There is no proper ground for allowing Dr Dickison’s report into evidence as fresh evidence on appeal. The report was available at the arbitration and the appellant has not explained why the report was not tendered at that time. The report can therefore only be admitted if it is established that the failure to grant leave would cause substantial injustice in the case.
While the appellant has submitted that the failure to grant leave to rely on Dr Dickison’s report will cause a substantial injustice, it has not explained why that would be so. The report made no mention of Mr Shannon’s duties and made no comment on his fitness for those duties, but merely recorded that his “antero medial” pain had settled. In these circumstances, even if the report were admitted, it would make no difference to the result.
Further, Dr Dickison’s report of 25 October 2010 was listed (along with several other reports from him that are also not in evidence) among the reports that Dr Garvan, orthopaedic surgeon qualified by the insurer, considered and reviewed prior to preparing his report of 3 March 2011. It clearly made no difference to his opinion. To suggest that, in these circumstances, the appellant will suffer a substantial injustice if the report is not admitted on appeal is untenable.
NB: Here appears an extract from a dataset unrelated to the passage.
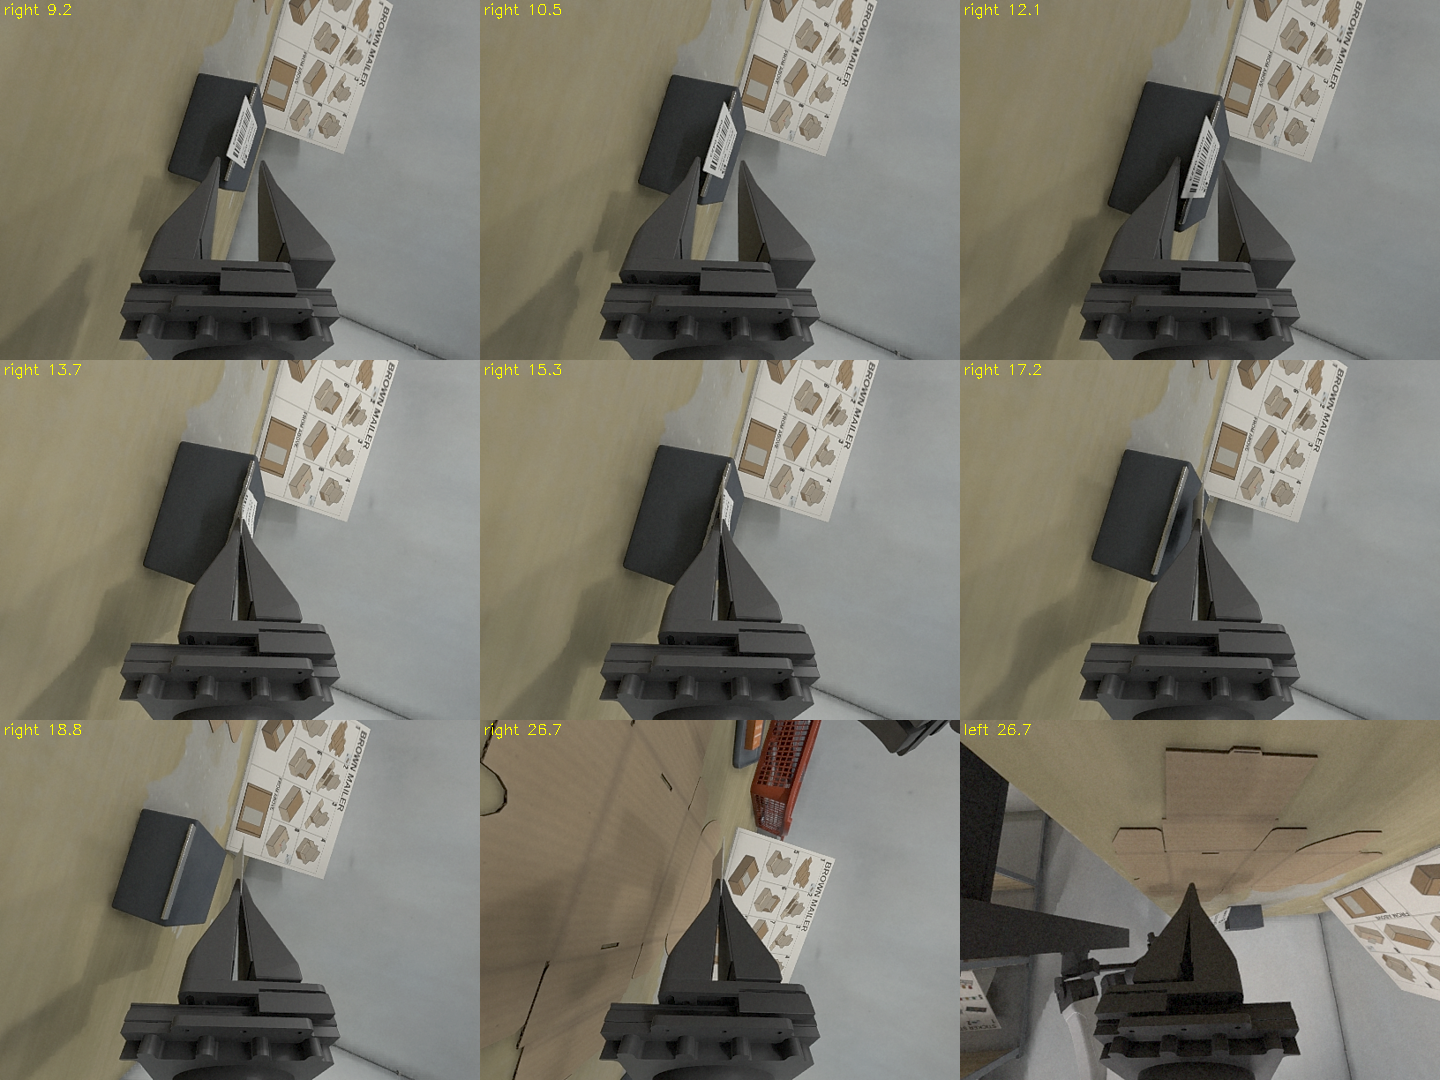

The submission that it would be procedurally unfair for the Commission to have only one report from the treating doctor when a more recent report is available was surprising. Included in the reports the insurer sent to Dr Garvan are several post-operative reports from Dr Dickison. The insurer not only did not serve those reports on the worker, as it was required to do under cl 46 of the Workers Compensation Commission Regulation 2010, but it did not tender any of those reports in its own case.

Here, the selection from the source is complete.